First: Let’s talk about why the assumptions behind this statement are absolute garbage. Let’s use an example from the collective consciousness.
Legend has it that there was a Hero Among Men who used to go to a dance club in LA. He was a big guy, and he always wore slutty clothes that showed off his gorgeous abs. So, this savior of leather and silk would watch the dance floor until he saw a sleezeball go up to a woman he didn’t know and start grinding on her. When he saw this happen, he would go up behind the offending male and start grinding on his ass.
Inevitably, the sleezeball would turn around and freak out, saying: “Dude, what the fuck? I don’t know you! Don’t fucking touch me!”
The Hero Among Men would explain to the sleezeball that women feel the same way when a strange guy comes up and starts grinding on them. They go out to dance with their girlfriends and maybe do some consensual dancing with a man who asks them first, but they do not want gross guys rubbing their nasty little hardons all over their dresses all night.
Even though that is a perfectly clear and very true statement, sleezeball guys never understand. Ergo, they would tend to leave in a huff, rather than stay and risk being touched without their consent.
That story is a great example of how men always know exactly where the line is when it is a gay man hitting on them. They want bodily autonomy. They want their personal space respected. They don’t want men to grab or touch them without permission. The line is clear.
I actually saw this all the time at both the dungeon and the bar that I worked at in my twenties. Any time a gay guy would compliment a straight man (Example: “You look really sexy sucking on that straw”) the straight men receiving the “compliment” would lose their minds being offended and upset.
One guy jumped out of his chair and screamed at the top of his lungs: “This faggot just tried to hit on me! Y’all be careful or he’ll do it to you, too!” It was a very dramatic overreaction to a compliment.
So even when it’s just a “compliment,” straight men know right where the line is.
The issue is actually that straight men don’t think of women as people, and so they don’t think they deserve respect. As long as they are sub-human creatures who don’t deserve respect, it really doesn’t matter if you violate their personal space or get creepy with a “compliment.”
Most straight men don’t want to afford women the same respect that they expect to get themselves.
I want you to think about that, because it is at the very heart of the problem. If straight men gave women the same respect that they expect from gay men, there would be no need for sexual harassment training seminars or harassment lawsuits. The only reason we have these problems is because men want to keep giving women the same level of consideration that they always have (that of a lesser) instead of the level of respect that we deserve (that of an equal.)
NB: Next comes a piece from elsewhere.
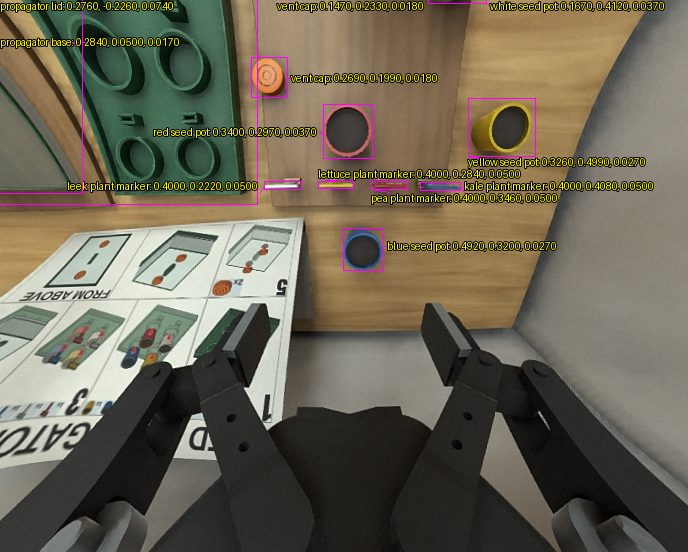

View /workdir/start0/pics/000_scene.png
And please, don’t use the excuse that women want to be treated that way.
Look, women in the 1950’s might have accepted that sort of treatment because they thought that they didn’t deserve (or couldn’t get) better. That is sad, and I feel desperately sorry for those women. However, no woman wants to be treated like that now. We do not want men being pushy after we say no, because when we say no we mean it. I don’t care if your grandma used to say no when she meant yes. That was a long time ago, and all women were saying during the Me Too Movement is: We don’t want to be treated like that.
Woman are not mysterious creatures who don’t communicate what they want. In fact, women tend to speak very clearly about what they want, and anyone who is listening is easily able to tell. Women want the same respect that men get, and the same autonomy to say no when we are not interested.